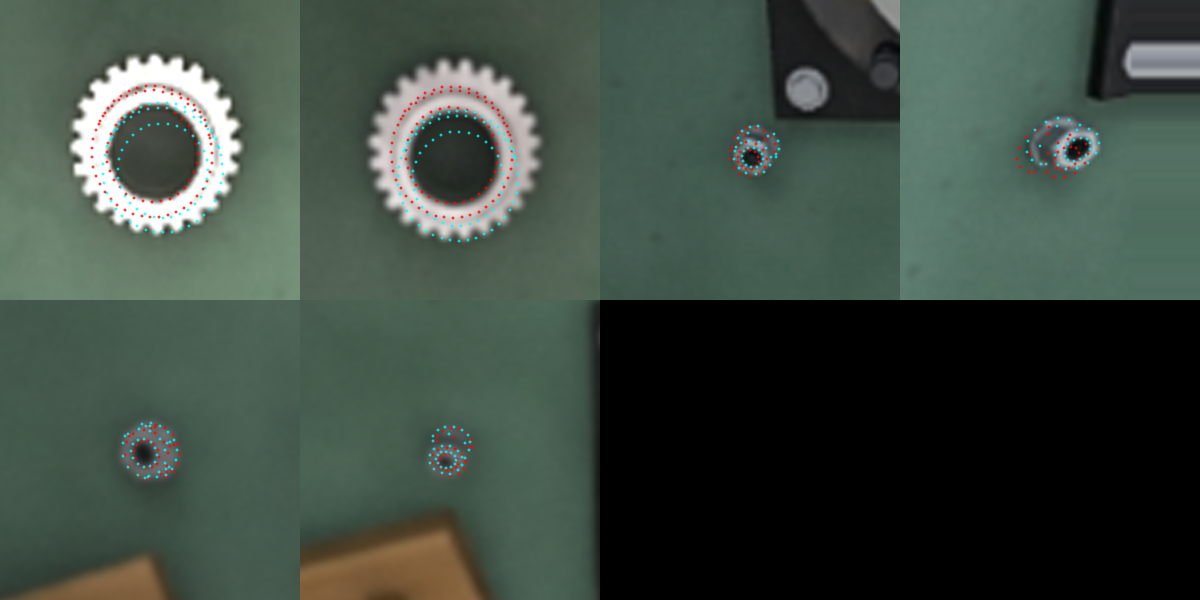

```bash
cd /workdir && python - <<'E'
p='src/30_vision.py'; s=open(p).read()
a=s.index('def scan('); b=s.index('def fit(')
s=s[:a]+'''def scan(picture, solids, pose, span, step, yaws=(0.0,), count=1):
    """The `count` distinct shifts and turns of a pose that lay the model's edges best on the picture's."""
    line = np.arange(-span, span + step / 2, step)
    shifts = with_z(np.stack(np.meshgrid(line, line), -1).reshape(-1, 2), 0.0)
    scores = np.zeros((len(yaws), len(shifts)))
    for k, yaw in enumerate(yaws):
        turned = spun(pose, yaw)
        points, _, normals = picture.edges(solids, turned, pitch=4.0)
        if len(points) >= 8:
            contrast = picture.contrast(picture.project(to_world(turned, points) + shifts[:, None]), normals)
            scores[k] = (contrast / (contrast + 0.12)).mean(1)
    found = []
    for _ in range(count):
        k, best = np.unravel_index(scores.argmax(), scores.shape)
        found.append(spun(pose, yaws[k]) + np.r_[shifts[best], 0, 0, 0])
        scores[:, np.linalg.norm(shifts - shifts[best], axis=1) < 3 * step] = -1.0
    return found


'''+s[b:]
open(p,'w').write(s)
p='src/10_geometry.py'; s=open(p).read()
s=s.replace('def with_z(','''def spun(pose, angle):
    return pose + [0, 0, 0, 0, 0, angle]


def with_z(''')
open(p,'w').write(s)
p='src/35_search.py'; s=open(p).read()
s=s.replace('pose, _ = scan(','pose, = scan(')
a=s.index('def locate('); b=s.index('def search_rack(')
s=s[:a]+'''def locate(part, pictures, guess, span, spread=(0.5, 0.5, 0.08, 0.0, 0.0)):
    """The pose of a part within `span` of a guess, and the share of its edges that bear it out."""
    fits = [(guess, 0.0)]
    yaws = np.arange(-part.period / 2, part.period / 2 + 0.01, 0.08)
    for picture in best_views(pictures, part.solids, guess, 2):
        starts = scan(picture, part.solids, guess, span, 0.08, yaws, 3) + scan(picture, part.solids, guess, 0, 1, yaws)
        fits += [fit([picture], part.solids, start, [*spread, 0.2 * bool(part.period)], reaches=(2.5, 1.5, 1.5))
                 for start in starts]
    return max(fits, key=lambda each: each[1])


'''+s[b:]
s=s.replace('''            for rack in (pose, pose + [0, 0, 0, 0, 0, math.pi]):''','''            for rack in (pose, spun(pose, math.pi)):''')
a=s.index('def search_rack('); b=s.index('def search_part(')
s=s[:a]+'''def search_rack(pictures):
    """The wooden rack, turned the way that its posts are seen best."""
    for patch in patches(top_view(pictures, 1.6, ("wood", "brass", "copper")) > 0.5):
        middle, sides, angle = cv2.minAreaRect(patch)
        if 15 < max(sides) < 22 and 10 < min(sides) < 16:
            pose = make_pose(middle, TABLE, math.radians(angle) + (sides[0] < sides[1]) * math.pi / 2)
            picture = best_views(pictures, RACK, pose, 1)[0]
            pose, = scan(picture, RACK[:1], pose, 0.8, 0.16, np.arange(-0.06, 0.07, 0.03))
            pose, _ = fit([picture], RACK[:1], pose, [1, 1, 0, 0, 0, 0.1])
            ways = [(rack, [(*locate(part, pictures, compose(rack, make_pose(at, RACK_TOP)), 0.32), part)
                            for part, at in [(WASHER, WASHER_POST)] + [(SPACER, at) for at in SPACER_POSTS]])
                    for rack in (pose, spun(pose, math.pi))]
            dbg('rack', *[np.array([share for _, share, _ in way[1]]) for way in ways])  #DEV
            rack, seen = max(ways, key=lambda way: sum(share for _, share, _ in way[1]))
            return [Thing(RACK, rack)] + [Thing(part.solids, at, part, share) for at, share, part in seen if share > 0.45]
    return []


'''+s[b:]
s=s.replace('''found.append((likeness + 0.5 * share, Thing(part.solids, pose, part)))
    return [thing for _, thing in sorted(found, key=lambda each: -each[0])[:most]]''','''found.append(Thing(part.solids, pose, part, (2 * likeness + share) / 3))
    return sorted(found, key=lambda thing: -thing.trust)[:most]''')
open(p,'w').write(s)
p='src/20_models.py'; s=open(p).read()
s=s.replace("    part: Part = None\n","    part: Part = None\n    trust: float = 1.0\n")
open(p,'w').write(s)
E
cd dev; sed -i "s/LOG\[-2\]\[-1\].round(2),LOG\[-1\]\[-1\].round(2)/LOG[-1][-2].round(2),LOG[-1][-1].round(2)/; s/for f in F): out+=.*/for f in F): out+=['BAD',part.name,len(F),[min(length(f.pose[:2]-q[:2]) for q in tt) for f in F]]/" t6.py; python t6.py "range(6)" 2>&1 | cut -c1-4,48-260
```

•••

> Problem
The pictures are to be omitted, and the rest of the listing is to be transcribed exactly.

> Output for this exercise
```bash
cd /workdir && python - <<'E'
p='src/30_vision.py'; s=open(p).read()
a=s.index('def scan('); b=s.index('def fit(')
s=s[:a]+'''def scan(picture, solids, pose, span, step, yaws=(0.0,), count=1):
    """The `count` distinct shifts and turns of a pose that lay the model's edges best on the picture's."""
    line = np.arange(-span, span + step / 2, step)
    shifts = with_z(np.stack(np.meshgrid(line, line), -1).reshape(-1, 2), 0.0)
    scores = np.zeros((len(yaws), len(shifts)))
    for k, yaw in enumerate(yaws):
        turned = spun(pose, yaw)
        points, _, normals = picture.edges(solids, turned, pitch=4.0)
        if len(points) >= 8:
            contrast = picture.contrast(picture.project(to_world(turned, points) + shifts[:, None]), normals)
            scores[k] = (contrast / (contrast + 0.12)).mean(1)
    found = []
    for _ in range(count):
        k, best = np.unravel_index(scores.argmax(), scores.shape)
        found.append(spun(pose, yaws[k]) + np.r_[shifts[best], 0, 0, 0])
        scores[:, np.linalg.norm(shifts - shifts[best], axis=1) < 3 * step] = -1.0
    return found


'''+s[b:]
open(p,'w').write(s)
p='src/10_geometry.py'; s=open(p).read()
s=s.replace('def with_z(','''def spun(pose, angle):
    return pose + [0, 0, 0, 0, 0, angle]


def with_z(''')
open(p,'w').write(s)
p='src/35_search.py'; s=open(p).read()
s=s.replace('pose, _ = scan(','pose, = scan(')
a=s.index('def locate('); b=s.index('def search_rack(')
s=s[:a]+'''def locate(part, pictures, guess, span, spread=(0.5, 0.5, 0.08, 0.0, 0.0)):
    """The pose of a part within `span` of a guess, and the share of its edges that bear it out."""
    fits = [(guess, 0.0)]
    yaws = np.arange(-part.period / 2, part.period / 2 + 0.01, 0.08)
    for picture in best_views(pictures, part.solids, guess, 2):
        starts = scan(picture, part.solids, guess, span, 0.08, yaws, 3) + scan(picture, part.solids, guess, 0, 1, yaws)
        fits += [fit([picture], part.solids, start, [*spread, 0.2 * bool(part.period)], reaches=(2.5, 1.5, 1.5))
                 for start in starts]
    return max(fits, key=lambda each: each[1])


'''+s[b:]
s=s.replace('''            for rack in (pose, pose + [0, 0, 0, 0, 0, math.pi]):''','''            for rack in (pose, spun(pose, math.pi)):''')
a=s.index('def search_rack('); b=s.index('def search_part(')
s=s[:a]+'''def search_rack(pictures):
    """The wooden rack, turned the way that its posts are seen best."""
    for patch in patches(top_view(pictures, 1.6, ("wood", "brass", "copper")) > 0.5):
        middle, sides, angle = cv2.minAreaRect(patch)
        if 15 < max(sides) < 22 and 10 < min(sides) < 16:
            pose = make_pose(middle, TABLE, math.radians(angle) + (sides[0] < sides[1]) * math.pi / 2)
            picture = best_views(pictures, RACK, pose, 1)[0]
            pose, = scan(picture, RACK[:1], pose, 0.8, 0.16, np.arange(-0.06, 0.07, 0.03))
            pose, _ = fit([picture], RACK[:1], pose, [1, 1, 0, 0, 0, 0.1])
            ways = [(rack, [(*locate(part, pictures, compose(rack, make_pose(at, RACK_TOP)), 0.32), part)
                            for part, at in [(WASHER, WASHER_POST)] + [(SPACER, at) for at in SPACER_POSTS]])
                    for rack in (pose, spun(pose, math.pi))]
            dbg('rack', *[np.array([share for _, share, _ in way[1]]) for way in ways])  #DEV
            rack, seen = max(ways, key=lambda way: sum(share for _, share, _ in way[1]))
            return [Thing(RACK, rack)] + [Thing(part.solids, at, part, share) for at, share, part in seen if share > 0.45]
    return []


'''+s[b:]
s=s.replace('''found.append((likeness + 0.5 * share, Thing(part.solids, pose, part)))
    return [thing for _, thing in sorted(found, key=lambda each: -each[0])[:most]]''','''found.append(Thing(part.solids, pose, part, (2 * likeness + share) / 3))
    return sorted(found, key=lambda thing: -thing.trust)[:most]''')
open(p,'w').write(s)
p='src/20_models.py'; s=open(p).read()
s=s.replace("    part: Part = None\n","    part: Part = None\n    trust: float = 1.0\n")
open(p,'w').write(s)
E
cd dev; sed -i "s/LOG\[-2\]\[-1\].round(2),LOG\[-1\]\[-1\].round(2)/LOG[-1][-2].round(2),LOG[-1][-1].round(2)/; s/for f in F): out+=.*/for f in F): out+=['BAD',part.name,len(F),[min(length(f.pose[:2]-q[:2]) for q in tt) for f in F]]/" t6.py; python t6.py "range(6)" 2>&1 | cut -c1-4,48-260
```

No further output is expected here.